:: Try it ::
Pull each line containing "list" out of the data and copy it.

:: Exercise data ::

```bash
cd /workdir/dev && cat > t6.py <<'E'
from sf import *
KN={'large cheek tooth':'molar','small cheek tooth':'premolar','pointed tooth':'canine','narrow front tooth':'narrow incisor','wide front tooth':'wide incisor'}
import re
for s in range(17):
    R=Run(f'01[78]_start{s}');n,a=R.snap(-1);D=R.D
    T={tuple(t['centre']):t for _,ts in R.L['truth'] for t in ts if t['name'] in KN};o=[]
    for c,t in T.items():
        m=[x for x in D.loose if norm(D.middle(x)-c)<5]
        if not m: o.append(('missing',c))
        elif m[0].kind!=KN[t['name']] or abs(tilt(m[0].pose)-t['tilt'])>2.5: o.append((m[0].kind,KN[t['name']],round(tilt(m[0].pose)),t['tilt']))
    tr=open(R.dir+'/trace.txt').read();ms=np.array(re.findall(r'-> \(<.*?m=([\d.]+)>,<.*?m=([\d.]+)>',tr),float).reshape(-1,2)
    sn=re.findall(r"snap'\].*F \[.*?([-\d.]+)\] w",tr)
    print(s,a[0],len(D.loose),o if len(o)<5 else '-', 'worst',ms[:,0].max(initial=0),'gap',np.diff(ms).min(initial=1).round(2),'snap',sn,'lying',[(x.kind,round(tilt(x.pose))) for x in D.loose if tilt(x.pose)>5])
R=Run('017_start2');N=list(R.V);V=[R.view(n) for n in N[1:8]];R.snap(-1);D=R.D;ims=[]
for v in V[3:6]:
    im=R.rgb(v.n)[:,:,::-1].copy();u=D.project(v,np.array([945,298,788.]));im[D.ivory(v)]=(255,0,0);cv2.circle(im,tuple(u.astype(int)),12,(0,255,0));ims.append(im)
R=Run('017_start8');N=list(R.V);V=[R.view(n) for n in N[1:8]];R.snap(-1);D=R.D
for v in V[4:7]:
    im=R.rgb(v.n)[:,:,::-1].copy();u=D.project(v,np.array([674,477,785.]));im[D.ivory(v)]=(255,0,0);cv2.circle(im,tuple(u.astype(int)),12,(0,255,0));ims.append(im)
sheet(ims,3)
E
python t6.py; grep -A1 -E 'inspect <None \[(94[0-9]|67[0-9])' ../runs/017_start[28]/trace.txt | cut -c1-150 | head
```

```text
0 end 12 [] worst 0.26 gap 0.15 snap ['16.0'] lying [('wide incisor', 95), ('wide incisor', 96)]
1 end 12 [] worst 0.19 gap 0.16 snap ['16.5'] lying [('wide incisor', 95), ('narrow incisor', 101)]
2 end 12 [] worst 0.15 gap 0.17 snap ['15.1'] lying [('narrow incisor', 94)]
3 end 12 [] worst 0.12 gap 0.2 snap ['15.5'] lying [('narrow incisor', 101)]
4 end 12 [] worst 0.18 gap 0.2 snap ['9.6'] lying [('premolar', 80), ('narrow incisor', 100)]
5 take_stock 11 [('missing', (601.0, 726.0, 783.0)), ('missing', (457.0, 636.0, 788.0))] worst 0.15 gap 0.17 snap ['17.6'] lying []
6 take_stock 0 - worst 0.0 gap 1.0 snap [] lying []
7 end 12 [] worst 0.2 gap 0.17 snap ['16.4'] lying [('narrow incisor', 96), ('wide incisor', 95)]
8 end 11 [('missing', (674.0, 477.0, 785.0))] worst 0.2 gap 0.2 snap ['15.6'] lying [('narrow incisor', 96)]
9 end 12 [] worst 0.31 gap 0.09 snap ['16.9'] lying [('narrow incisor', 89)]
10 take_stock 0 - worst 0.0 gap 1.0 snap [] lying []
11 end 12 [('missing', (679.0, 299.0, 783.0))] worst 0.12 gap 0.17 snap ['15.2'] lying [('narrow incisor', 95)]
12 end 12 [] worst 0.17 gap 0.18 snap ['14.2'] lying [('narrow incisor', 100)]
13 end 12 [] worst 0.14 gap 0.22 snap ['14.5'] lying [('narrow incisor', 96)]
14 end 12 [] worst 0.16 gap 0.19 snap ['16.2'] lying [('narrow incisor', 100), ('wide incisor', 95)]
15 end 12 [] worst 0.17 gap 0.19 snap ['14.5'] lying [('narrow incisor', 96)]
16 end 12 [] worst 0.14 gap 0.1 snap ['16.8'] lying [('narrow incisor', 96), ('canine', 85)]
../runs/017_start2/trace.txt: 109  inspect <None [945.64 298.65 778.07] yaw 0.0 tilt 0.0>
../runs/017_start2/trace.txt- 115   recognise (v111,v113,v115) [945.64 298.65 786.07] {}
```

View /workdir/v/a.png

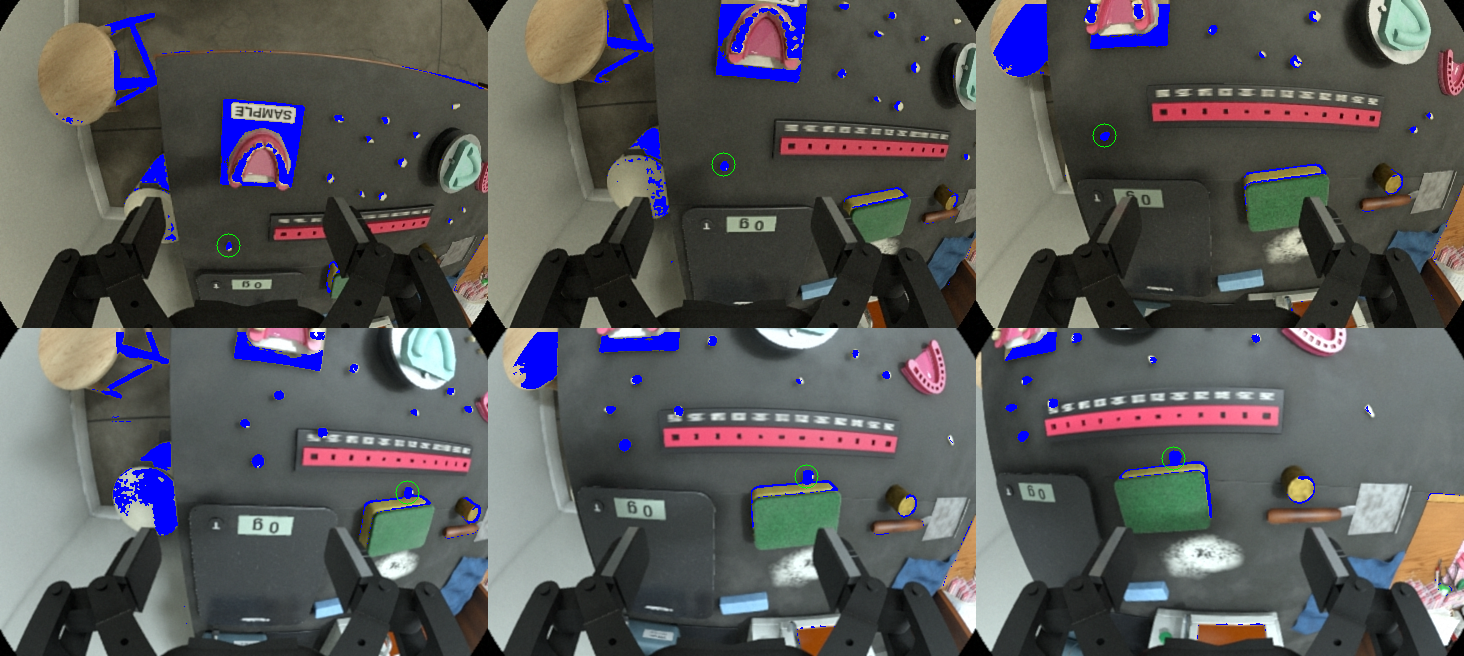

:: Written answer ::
R=Run('017_start2');N=list(R.V);V=[R.view(n) for n in N[1:8]];R.snap(-1);D=R.D;ims=[]
R=Run('017_start8');N=list(R.V);V=[R.view(n) for n in N[1:8]];R.snap(-1);D=R.D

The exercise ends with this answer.